Тот принёс историю болезни Светы, коротко объяснил, что такое меланома, а потом поведал историю, от которой у Игоря встал ком в горле.
— Если бы она два года назад не отказалась от лечения, чтобы выносить ребёнка, возможно, и сейчас всё было бы не настолько печально. Но рост эстрогенов во время беременности спровоцировал повышенный уровень меланина, меланин — рост опухолей, а ребёнка она всё равно потеряла.
— Опухолей? — уточнил Наварский.
— Да, у Светланы злокачественная опухоль, метастазирующая лимфогенным путём почти во все органы, начиная от радужной оболочки глаз и заканчивая ногтевым ложем. Большая удача, что после смерти мужа и потери ребёнка она всё же прошла курс лечения, хотя уговорить её было почти невозможно, но это продлило ей жизнь почти на два года. Сейчас начался рецидив, и процесс стремительно прогрессирует.

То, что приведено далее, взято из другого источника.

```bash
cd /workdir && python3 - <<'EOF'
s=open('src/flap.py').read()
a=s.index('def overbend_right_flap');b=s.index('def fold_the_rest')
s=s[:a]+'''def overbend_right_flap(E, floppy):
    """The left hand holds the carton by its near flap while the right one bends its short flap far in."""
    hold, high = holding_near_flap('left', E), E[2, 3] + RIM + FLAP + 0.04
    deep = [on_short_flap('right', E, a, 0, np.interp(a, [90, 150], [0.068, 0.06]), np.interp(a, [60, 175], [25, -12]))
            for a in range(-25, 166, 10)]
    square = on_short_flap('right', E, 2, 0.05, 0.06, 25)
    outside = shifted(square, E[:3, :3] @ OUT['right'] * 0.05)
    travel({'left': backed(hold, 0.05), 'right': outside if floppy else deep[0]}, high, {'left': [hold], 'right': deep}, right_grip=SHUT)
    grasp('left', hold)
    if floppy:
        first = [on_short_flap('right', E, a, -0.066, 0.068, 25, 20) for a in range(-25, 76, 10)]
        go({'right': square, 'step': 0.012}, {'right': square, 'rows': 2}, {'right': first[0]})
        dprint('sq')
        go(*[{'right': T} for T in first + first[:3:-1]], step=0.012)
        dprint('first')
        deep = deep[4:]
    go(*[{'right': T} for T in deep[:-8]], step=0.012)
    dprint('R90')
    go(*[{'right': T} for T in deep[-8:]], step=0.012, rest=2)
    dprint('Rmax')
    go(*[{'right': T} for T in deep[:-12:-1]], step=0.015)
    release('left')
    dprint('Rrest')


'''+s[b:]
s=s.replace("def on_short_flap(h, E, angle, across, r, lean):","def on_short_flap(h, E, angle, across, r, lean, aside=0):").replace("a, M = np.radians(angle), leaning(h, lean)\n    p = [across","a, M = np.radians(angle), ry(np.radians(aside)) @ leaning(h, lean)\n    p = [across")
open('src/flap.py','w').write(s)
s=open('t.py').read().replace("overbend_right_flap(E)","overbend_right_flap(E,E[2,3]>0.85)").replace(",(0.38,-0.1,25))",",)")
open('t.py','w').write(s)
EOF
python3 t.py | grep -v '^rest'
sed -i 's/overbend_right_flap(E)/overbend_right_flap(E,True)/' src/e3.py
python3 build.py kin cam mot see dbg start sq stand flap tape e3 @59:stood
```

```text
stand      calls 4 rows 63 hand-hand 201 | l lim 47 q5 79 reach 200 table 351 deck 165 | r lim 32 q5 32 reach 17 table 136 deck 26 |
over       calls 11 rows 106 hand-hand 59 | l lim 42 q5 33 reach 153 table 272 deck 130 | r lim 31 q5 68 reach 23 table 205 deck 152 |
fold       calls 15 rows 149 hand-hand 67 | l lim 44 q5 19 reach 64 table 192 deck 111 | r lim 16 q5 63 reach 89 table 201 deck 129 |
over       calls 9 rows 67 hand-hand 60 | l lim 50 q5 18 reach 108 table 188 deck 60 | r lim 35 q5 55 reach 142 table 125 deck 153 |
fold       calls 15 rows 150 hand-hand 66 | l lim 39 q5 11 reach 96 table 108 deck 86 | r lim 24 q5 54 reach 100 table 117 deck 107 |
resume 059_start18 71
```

— Но неужели ничего нельзя сделать? — выдохнул Наварский. — Что угодно. Какое угодно, хоть самое фантастическое решение. Я слышал, больных лейкозом лечат, заражая краснухой.
— Да, я тоже об этом слышал: о выздоровлении больных лейкозом после перенесённой краснухи, но это скорее совпадение, или исключение из правил, медицинский парадокс, если хотите.
— И всё же, если есть такое решение…
Игорю показалось, врач задумался. Не о том, как бы повежливее ему объяснить, что в данном случае решения нет, а именно о решении.
Он побарабанил пальцами по столу, пожевал губами, посмотрел на часы.
— Оставьте мне свой номер, — сказал он Наварскому, и на этом их разговор был закончен.